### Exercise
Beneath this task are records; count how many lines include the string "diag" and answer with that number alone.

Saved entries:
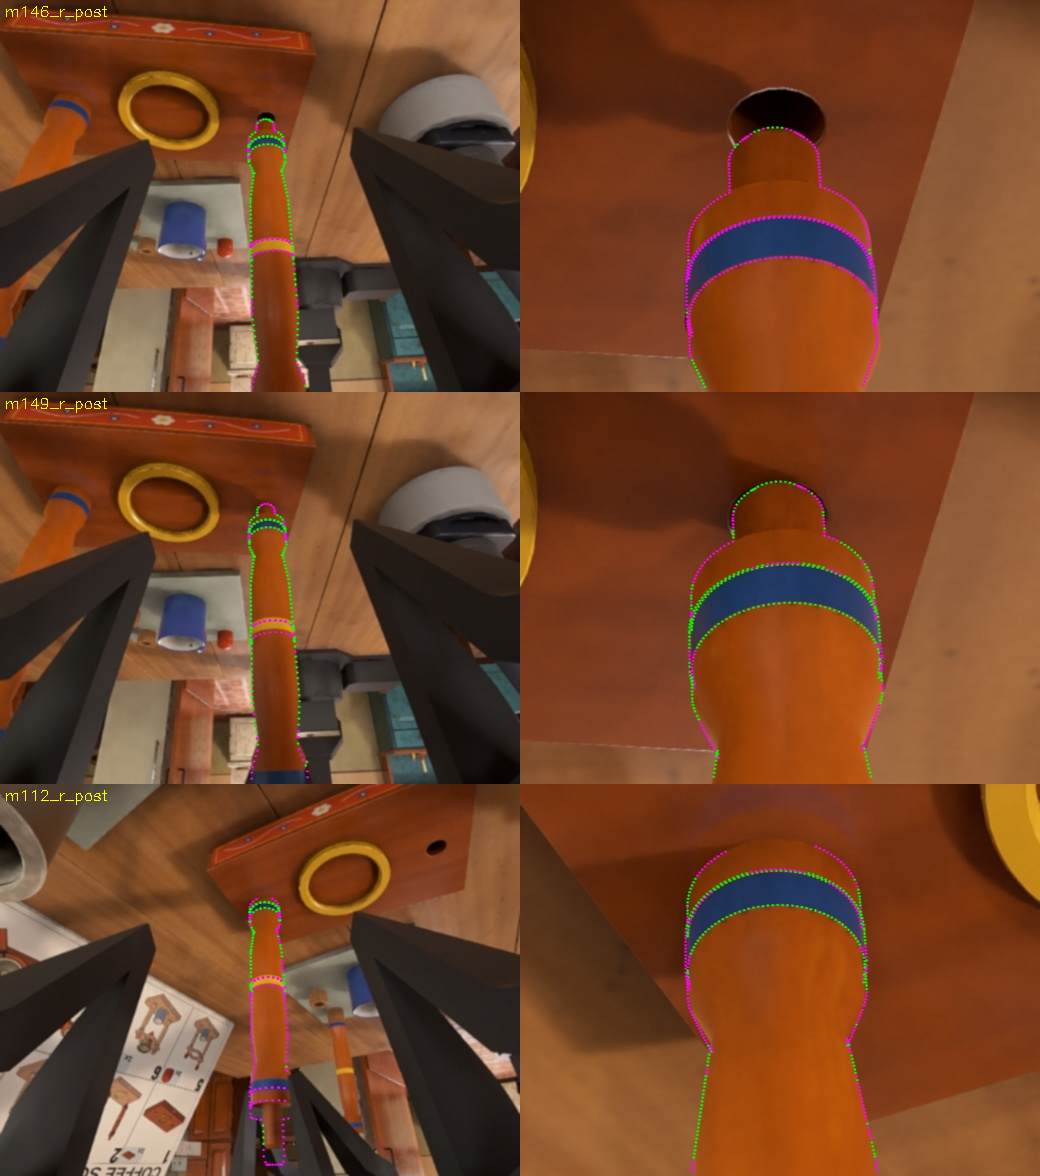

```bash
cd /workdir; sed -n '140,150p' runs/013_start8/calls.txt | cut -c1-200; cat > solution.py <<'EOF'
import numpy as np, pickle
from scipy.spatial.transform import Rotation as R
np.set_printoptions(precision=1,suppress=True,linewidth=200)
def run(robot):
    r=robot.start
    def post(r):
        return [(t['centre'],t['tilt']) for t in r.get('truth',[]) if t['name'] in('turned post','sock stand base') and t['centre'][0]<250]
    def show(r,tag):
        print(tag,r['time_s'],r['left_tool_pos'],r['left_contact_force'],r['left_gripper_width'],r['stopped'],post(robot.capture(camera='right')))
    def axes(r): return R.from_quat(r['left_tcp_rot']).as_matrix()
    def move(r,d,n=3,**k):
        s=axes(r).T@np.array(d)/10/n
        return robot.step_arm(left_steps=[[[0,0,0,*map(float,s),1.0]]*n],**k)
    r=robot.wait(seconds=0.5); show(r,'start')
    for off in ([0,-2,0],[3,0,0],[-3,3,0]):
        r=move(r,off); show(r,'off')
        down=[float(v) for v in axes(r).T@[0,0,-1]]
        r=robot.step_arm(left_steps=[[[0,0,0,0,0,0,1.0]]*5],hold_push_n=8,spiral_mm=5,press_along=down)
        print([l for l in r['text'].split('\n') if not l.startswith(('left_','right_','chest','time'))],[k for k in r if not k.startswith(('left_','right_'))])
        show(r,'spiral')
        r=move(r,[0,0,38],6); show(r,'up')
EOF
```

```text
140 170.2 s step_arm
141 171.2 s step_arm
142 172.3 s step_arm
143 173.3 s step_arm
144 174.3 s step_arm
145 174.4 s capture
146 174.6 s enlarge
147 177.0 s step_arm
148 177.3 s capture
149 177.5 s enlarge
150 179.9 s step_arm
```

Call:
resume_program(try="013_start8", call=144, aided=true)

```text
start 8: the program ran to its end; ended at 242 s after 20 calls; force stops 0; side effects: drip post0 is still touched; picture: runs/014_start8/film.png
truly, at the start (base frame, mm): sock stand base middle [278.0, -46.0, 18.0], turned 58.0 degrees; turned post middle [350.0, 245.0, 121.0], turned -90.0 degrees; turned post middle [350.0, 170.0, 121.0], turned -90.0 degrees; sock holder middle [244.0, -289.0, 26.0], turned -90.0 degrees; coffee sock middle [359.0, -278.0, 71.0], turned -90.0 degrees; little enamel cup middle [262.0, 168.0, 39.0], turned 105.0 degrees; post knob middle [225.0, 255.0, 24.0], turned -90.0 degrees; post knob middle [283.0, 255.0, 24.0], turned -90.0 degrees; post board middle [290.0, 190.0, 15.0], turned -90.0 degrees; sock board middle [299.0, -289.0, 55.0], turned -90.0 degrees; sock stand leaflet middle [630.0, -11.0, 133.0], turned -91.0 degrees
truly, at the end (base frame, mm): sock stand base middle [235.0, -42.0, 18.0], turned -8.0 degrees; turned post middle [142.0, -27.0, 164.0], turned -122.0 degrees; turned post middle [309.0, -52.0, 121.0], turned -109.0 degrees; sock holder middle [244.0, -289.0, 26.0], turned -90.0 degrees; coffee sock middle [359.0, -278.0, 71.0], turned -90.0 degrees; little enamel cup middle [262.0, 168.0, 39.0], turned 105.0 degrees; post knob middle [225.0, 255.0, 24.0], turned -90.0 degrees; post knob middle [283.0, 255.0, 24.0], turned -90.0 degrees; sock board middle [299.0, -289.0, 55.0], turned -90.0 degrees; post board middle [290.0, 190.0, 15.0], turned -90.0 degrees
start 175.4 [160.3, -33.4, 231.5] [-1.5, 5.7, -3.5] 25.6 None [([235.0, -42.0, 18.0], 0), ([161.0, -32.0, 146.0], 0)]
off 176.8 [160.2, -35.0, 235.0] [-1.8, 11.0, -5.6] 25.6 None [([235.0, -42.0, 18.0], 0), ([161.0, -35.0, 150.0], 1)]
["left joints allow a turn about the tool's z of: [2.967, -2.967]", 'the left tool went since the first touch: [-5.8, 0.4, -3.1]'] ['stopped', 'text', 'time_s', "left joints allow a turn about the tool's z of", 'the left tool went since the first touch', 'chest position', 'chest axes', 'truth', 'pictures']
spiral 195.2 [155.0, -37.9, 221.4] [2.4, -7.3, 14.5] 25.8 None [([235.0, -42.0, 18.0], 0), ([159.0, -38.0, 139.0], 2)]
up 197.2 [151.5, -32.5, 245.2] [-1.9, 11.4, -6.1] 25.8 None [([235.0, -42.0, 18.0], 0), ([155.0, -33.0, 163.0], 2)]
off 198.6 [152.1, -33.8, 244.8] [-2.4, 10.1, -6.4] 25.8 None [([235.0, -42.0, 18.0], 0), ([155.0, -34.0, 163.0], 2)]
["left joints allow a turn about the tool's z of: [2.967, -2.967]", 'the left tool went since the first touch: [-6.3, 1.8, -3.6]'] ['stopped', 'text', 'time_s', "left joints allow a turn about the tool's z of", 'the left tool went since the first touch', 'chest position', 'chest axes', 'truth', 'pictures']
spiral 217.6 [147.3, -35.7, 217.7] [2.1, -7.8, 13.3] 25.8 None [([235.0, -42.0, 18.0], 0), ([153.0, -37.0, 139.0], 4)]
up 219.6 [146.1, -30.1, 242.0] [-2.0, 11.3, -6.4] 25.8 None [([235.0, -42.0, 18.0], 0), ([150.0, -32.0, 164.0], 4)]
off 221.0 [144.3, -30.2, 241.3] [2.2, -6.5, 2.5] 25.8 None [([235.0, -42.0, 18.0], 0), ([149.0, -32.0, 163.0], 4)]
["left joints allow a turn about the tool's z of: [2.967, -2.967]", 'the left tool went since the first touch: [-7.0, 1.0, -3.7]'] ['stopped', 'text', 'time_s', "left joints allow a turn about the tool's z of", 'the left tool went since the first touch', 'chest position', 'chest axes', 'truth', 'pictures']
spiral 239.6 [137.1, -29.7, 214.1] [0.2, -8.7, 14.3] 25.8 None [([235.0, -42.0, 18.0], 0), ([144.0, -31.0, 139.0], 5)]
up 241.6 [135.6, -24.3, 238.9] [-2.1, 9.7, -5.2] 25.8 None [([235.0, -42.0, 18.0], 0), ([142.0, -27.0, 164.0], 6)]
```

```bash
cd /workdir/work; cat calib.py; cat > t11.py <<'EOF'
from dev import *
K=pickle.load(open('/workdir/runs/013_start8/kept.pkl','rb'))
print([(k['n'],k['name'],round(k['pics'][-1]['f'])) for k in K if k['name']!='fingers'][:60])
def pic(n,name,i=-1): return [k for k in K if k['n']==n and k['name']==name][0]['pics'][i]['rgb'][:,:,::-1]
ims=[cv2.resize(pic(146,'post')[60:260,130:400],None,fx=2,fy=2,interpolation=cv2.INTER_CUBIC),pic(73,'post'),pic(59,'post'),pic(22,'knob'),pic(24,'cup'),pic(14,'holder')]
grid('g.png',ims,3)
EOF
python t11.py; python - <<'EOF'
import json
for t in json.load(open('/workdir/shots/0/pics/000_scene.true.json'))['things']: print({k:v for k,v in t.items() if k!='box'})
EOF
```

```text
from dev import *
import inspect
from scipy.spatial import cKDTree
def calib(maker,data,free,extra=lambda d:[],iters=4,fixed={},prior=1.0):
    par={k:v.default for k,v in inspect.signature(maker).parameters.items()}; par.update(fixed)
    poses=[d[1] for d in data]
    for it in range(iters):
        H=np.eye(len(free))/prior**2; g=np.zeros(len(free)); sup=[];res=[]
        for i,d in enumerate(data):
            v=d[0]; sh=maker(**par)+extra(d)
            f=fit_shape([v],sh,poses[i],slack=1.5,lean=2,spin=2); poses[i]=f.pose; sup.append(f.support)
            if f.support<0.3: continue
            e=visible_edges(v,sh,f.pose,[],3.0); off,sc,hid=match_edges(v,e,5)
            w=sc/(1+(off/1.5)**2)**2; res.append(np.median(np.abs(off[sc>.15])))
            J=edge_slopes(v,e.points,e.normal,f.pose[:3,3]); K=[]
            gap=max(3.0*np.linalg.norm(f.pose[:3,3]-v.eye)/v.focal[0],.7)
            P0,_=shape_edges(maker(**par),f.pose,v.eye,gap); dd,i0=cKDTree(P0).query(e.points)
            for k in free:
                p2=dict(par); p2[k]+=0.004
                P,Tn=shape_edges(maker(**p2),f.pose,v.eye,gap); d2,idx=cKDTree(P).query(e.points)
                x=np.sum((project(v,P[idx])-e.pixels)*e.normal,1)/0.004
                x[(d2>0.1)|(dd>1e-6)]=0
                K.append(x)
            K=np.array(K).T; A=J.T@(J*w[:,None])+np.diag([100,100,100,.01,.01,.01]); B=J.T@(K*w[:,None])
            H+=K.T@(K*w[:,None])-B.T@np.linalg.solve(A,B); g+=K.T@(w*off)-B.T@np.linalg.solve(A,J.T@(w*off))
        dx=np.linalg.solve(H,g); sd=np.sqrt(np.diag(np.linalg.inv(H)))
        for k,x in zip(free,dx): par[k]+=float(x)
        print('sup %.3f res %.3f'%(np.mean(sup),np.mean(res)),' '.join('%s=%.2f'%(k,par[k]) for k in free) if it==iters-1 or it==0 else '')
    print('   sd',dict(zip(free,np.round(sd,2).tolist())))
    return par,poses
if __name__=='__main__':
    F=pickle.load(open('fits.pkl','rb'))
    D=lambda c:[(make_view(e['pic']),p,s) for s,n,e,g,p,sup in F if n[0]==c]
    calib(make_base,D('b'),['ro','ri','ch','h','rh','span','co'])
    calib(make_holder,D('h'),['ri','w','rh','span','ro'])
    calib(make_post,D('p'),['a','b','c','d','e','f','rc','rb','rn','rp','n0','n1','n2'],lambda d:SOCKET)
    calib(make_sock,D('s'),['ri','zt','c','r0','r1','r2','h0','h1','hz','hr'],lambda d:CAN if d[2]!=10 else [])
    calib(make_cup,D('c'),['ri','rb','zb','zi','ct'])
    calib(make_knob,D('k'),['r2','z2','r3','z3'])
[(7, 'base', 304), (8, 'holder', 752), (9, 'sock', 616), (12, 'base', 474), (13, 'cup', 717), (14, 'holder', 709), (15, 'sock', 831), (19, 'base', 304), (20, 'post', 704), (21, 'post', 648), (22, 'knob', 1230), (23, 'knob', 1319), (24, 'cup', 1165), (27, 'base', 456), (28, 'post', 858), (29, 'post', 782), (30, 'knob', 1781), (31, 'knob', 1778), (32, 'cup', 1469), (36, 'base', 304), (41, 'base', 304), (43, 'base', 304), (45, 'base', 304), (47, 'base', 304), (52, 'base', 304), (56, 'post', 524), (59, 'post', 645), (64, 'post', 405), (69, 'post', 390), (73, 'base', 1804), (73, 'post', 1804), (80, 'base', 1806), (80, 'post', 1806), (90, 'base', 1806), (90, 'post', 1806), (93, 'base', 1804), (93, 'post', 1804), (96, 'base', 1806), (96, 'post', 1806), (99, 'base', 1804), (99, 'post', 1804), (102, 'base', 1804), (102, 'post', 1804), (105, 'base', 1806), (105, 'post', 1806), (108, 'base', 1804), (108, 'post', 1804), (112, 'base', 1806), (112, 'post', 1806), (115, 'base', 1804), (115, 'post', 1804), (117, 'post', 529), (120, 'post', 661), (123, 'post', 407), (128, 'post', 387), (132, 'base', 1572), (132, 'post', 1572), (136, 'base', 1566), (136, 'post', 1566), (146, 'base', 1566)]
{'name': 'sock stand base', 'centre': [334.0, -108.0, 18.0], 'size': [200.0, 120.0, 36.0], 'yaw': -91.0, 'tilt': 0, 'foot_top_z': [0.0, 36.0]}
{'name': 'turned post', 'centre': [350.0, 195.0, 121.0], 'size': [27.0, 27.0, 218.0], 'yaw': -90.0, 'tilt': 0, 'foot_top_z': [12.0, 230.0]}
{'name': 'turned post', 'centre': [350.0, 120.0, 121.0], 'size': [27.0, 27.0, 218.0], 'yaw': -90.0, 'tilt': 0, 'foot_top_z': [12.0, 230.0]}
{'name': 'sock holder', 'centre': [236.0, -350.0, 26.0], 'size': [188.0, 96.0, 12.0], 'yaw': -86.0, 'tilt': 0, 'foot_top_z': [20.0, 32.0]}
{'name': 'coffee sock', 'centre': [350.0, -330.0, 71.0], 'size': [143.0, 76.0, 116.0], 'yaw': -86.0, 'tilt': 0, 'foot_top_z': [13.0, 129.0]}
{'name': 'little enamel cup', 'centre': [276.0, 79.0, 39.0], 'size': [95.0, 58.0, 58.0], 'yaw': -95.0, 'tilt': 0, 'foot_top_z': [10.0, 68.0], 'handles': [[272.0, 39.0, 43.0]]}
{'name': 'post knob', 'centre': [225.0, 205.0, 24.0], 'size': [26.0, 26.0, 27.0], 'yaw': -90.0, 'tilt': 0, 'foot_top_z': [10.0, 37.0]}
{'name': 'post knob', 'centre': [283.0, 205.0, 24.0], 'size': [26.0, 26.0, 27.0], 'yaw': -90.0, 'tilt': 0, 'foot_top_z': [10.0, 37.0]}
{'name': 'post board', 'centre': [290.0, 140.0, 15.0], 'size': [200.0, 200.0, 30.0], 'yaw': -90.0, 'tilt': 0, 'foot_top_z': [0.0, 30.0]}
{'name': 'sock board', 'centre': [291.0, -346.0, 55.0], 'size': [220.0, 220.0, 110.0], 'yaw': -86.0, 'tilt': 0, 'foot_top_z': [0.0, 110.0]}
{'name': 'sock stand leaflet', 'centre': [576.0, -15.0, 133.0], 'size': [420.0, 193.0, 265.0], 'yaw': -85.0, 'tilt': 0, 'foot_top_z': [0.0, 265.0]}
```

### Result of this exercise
2